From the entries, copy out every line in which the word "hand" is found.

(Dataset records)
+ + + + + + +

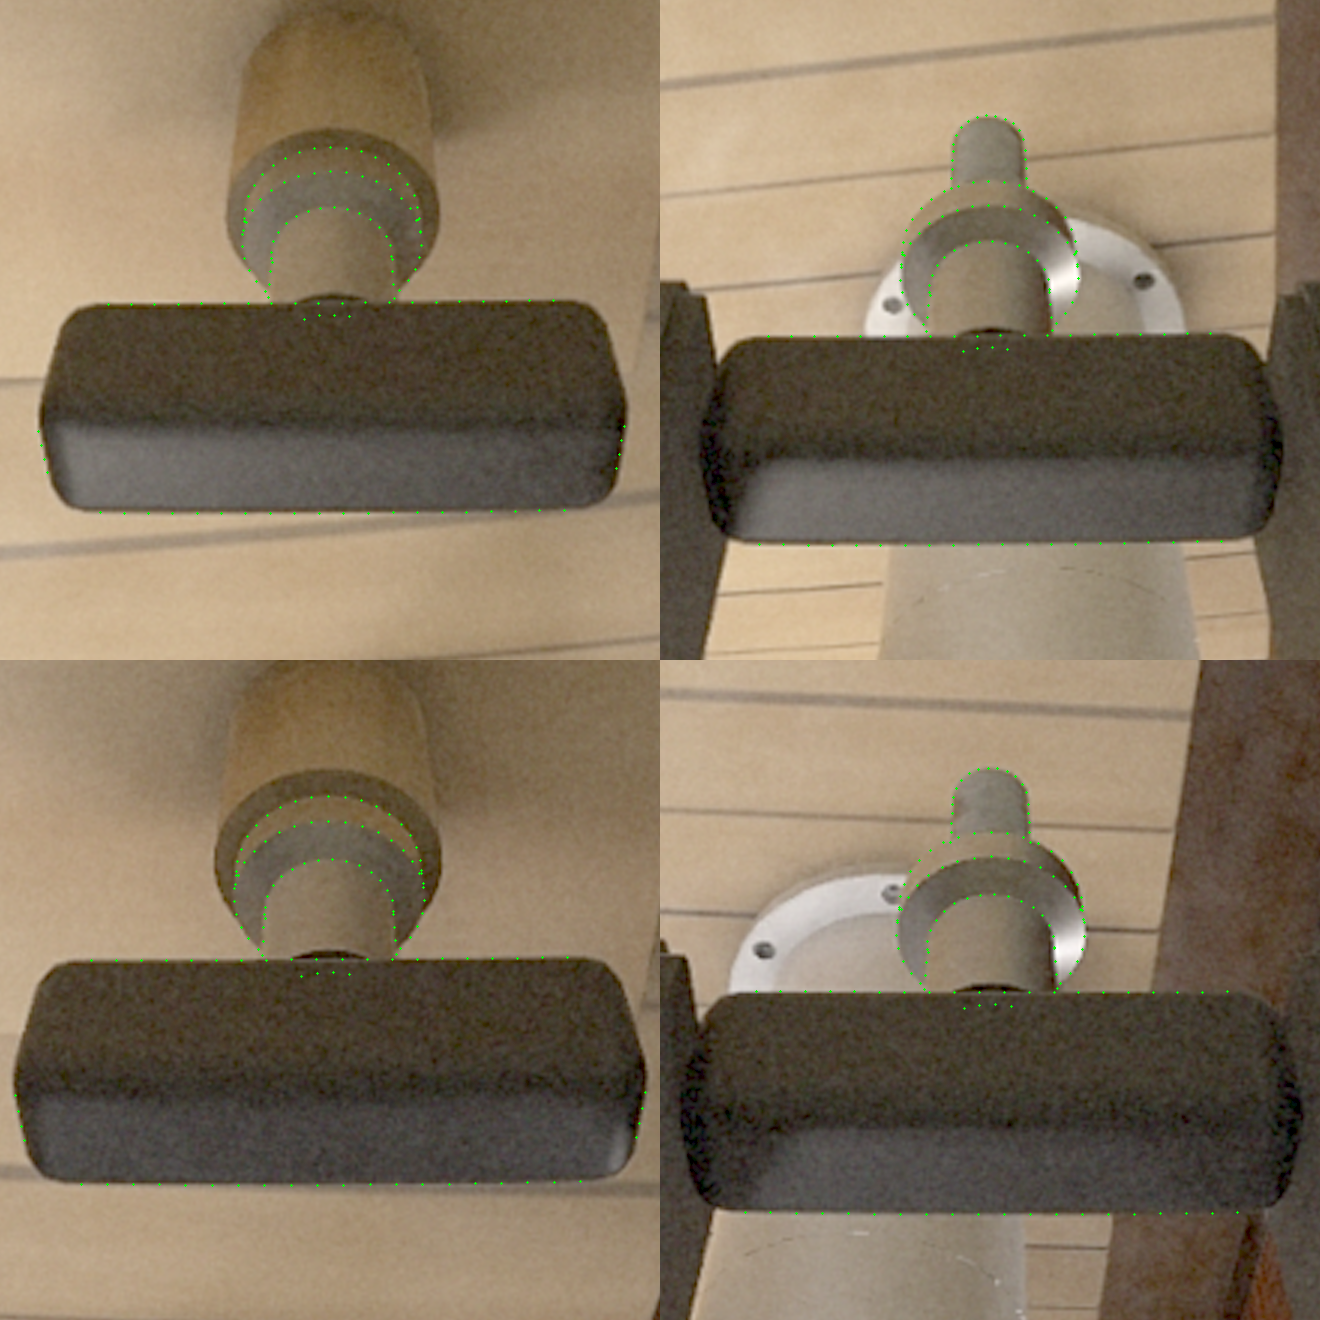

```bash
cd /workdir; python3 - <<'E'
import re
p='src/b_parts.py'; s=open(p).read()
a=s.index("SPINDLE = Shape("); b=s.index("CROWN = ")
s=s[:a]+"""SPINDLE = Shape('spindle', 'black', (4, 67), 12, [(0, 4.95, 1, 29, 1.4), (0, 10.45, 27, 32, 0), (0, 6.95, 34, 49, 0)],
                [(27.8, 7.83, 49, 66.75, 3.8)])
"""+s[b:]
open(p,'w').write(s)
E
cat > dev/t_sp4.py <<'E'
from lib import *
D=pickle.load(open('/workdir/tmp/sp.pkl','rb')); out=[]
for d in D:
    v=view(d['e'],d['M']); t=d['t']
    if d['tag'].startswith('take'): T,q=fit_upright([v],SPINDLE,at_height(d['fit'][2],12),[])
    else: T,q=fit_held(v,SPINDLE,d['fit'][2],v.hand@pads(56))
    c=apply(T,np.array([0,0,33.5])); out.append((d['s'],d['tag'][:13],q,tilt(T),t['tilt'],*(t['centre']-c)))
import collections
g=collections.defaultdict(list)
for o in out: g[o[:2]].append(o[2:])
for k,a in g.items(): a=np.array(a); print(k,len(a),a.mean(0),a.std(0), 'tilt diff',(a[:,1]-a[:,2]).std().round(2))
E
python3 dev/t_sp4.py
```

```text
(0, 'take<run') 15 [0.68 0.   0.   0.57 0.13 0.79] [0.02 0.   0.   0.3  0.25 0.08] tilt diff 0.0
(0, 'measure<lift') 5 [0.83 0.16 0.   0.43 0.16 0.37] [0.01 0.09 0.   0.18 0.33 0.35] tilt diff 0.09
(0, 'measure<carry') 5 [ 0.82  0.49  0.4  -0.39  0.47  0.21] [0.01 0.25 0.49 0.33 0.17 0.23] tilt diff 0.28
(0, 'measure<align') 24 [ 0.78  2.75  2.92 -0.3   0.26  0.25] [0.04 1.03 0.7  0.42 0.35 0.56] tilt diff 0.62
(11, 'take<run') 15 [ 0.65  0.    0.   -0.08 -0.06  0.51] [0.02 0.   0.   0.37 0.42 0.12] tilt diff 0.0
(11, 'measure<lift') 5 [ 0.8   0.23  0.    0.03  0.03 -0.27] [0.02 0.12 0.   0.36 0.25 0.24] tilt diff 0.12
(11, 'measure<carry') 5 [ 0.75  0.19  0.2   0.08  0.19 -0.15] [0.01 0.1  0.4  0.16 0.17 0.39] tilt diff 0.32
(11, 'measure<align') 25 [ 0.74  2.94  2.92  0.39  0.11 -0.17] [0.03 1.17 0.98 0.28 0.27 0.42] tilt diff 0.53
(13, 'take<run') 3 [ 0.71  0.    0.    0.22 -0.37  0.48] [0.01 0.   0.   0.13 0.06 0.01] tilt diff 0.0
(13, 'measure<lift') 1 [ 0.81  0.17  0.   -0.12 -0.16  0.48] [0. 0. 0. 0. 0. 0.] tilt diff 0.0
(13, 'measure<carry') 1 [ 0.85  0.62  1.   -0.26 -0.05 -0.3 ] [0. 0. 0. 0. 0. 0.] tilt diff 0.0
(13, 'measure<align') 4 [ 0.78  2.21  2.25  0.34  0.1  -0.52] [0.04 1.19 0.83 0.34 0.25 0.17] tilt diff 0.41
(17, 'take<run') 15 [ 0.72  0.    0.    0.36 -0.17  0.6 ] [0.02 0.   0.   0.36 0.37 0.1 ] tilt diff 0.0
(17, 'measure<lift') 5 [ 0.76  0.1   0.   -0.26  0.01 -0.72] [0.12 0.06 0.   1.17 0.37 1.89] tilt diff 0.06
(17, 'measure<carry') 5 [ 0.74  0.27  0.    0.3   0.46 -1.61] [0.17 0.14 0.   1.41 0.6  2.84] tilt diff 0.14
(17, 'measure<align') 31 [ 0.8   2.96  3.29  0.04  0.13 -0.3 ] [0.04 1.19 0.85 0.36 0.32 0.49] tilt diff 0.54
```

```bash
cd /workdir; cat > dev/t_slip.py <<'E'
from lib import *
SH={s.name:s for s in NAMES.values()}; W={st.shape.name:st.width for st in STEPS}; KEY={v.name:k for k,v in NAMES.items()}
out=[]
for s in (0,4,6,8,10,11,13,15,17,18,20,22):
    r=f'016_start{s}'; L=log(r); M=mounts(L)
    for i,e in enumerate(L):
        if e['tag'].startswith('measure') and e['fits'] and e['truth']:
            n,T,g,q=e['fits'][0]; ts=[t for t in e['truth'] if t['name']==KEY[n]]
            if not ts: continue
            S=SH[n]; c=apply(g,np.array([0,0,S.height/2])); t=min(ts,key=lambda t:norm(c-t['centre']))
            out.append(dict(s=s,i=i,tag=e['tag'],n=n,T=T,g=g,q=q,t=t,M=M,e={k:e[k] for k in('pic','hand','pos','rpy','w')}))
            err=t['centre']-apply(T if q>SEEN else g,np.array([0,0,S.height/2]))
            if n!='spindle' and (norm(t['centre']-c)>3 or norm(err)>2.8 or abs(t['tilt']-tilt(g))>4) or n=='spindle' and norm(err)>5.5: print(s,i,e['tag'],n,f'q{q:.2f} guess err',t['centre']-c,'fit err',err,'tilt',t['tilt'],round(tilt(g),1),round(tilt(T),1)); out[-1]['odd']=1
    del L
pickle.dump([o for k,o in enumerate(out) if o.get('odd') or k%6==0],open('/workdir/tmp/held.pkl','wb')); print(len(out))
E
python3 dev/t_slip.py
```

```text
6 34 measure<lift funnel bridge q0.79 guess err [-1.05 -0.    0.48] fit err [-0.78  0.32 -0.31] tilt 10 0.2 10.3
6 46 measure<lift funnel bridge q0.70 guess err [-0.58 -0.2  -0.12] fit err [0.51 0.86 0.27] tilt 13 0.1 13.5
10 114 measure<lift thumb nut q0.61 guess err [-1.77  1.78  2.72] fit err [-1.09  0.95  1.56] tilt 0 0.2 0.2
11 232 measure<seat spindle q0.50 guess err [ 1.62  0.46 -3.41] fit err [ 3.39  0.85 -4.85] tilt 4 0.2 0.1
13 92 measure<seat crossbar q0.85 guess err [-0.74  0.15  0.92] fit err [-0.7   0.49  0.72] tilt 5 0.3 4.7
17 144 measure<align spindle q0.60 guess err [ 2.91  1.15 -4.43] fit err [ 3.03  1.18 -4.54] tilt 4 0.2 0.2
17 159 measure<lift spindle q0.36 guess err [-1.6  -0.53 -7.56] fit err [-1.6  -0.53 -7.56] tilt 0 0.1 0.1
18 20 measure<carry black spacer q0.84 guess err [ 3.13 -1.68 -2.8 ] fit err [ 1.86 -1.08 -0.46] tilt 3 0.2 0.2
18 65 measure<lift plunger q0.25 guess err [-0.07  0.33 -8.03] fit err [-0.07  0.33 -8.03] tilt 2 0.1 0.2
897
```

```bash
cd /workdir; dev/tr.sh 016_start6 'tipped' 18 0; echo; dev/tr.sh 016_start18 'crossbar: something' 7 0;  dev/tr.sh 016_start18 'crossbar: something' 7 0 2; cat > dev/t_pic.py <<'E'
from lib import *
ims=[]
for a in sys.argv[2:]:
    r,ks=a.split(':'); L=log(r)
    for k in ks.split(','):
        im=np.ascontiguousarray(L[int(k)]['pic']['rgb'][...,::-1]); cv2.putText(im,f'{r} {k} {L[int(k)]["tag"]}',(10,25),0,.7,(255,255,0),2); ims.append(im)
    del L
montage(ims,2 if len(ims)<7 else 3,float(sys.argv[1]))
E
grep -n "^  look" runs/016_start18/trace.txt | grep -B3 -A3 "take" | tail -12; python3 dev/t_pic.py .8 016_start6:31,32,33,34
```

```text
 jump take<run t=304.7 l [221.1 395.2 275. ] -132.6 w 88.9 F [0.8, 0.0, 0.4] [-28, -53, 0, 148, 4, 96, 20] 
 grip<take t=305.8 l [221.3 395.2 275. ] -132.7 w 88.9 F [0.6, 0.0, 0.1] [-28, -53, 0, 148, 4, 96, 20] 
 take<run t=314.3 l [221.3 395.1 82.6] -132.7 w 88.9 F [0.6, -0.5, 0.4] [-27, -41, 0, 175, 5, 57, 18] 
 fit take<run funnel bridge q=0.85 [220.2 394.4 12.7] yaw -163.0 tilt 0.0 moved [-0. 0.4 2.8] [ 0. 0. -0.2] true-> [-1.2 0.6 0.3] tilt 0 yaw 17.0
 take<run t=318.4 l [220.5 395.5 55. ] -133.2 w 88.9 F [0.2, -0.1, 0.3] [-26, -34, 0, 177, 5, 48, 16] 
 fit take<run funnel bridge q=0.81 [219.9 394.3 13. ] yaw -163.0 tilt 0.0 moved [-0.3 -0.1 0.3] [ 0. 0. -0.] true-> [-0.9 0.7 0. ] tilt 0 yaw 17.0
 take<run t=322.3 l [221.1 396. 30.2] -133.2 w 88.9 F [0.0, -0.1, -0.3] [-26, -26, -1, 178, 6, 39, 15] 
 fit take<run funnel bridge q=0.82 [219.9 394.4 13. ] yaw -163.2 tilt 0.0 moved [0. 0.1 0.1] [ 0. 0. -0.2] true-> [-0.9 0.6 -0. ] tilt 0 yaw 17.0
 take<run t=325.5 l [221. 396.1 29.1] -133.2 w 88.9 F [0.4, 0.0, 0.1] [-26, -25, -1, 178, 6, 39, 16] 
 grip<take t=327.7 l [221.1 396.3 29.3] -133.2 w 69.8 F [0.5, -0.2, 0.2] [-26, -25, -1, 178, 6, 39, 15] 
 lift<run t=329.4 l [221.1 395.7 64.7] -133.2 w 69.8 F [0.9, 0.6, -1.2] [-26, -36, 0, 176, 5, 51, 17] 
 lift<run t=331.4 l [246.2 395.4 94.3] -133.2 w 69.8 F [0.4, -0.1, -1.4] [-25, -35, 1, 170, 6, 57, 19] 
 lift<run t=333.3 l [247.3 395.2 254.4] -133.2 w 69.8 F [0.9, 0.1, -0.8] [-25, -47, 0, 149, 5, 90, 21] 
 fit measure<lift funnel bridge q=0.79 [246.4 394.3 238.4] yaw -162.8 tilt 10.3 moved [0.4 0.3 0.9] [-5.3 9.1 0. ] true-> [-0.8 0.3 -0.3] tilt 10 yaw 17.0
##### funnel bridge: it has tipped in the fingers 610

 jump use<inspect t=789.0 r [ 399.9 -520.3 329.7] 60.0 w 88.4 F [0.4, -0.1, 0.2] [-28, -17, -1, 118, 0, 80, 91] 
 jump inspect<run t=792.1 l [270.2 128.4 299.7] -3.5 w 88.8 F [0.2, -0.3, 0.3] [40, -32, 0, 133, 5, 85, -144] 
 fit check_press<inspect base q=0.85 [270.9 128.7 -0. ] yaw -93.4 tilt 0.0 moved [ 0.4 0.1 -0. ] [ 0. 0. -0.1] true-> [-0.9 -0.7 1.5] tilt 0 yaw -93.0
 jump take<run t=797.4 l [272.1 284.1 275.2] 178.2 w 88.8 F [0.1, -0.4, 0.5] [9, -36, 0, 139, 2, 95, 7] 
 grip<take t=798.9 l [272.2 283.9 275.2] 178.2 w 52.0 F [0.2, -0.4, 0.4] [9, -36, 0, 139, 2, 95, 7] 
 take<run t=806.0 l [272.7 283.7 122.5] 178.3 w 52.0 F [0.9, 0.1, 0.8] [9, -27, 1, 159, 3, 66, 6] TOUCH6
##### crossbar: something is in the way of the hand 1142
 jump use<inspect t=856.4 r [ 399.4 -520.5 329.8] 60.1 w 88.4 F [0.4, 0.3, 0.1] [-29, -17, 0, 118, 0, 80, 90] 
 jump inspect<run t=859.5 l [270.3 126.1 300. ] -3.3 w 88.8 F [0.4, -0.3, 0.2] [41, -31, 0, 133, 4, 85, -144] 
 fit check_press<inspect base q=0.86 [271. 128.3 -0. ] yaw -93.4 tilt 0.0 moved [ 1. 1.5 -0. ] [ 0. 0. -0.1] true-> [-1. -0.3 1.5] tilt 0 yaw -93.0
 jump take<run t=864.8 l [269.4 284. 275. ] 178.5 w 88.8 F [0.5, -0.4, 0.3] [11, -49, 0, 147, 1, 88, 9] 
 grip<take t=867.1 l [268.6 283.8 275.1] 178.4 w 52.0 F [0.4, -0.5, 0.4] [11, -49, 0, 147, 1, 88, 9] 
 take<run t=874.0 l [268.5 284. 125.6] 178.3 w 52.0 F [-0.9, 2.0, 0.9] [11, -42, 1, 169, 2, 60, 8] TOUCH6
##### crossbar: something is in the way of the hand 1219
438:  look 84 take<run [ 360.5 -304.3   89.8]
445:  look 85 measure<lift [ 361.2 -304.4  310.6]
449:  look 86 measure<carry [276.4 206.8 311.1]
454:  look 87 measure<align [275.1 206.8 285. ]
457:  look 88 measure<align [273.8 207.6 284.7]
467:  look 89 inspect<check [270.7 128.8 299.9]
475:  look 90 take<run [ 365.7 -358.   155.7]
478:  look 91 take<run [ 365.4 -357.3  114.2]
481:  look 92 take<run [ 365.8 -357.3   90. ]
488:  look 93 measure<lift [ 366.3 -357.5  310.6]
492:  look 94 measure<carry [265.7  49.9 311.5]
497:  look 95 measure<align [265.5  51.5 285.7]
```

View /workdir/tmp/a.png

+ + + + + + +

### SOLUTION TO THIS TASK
    else: T,q=fit_held(v,SPINDLE,d['fit'][2],v.hand@pads(56))
            out.append(dict(s=s,i=i,tag=e['tag'],n=n,T=T,g=g,q=q,t=t,M=M,e={k:e[k] for k in('pic','hand','pos','rpy','w')}))
##### crossbar: something is in the way of the hand 1142
##### crossbar: something is in the way of the hand 1219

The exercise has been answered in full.